Europa avanzaba ayer domingo hacia el desconfinamiento, con el levantamiento del estado de alarma en España o la relajación de restricciones en Alemania, mientras India seguía inmersa en una situación trágica con más de 4.000 muertes en un día.

España celebró en la calle la medida, que supuso también la caída en muchas regiones del toque de queda imperante durante meses, en un país conocido por su agitada vida nocturna y sus horarios tardíos.

Gritos, aplausos, música e incluso algún petardo estallaron en el barrio marítimo de Barcelona cuando los relojes marcaron la medianoche y cientos de jóvenes salieron dirección a la playa, donde se improvisó una fiesta con pocas precauciones frente al covid.

“Parece fin de año”, decía atónito Oriol Corbella, de 28 años, que había salido a pasear con su pareja por la noche.

Salvo en Navidad, donde las restricciones se suavizaron durante algunos días para permitir las reuniones familiares, los españoles no habían podido abandonar sus regiones desde el inicio del estado de alarma a finales de octubre. 

Con casi 79.000 fallecidos y 3,5 millones de contagios, España fue uno de los países más golpeados por el virus en Europa, un continente que sigue avanzando en el desconfinamiento. 

En Bélgica, después de casi siete meses, volvieron a abrir las terrazas de cafés y bares aunque la policía tuvo que intervenir en Bruselas de madrugada para dispersar a centenares de personas que lo celebraban en la calle.

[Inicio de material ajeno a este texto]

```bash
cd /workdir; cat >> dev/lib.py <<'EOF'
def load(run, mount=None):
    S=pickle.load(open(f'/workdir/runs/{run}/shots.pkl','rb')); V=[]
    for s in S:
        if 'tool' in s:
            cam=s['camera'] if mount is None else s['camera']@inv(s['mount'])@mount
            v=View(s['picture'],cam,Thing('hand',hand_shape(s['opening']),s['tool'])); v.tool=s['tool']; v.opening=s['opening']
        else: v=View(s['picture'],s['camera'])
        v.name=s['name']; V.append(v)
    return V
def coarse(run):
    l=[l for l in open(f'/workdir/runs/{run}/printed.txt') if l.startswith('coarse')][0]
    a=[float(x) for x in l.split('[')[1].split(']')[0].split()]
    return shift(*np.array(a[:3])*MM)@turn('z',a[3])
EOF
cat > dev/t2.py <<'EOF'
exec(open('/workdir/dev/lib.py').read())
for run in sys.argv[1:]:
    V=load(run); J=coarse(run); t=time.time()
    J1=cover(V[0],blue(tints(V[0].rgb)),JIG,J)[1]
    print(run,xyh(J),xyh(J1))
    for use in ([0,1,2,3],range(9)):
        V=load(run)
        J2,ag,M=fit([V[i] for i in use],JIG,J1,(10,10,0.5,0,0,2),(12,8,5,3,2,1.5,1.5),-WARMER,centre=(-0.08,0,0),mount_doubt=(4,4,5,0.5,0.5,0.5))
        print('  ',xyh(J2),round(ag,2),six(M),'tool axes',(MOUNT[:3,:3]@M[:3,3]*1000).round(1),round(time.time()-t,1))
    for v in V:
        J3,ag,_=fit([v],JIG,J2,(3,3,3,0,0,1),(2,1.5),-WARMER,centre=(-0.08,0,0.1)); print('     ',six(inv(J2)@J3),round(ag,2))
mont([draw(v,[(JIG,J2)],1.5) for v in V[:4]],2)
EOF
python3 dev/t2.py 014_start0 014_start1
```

Y en Alemania, más de siete millones de personas vacunadas empezaron a beneficiarse el domingo de la relajación de las restricciones y ahora ya pueden ir a la peluquería sin un test negativo o reunirse en privado, entre otras cosas.

El coronavirus dejó al menos 3.272.332 muertos en el mundo desde finales de 2019 y contaminó a más de 156.790.180, según un balance de la AFP el sábado.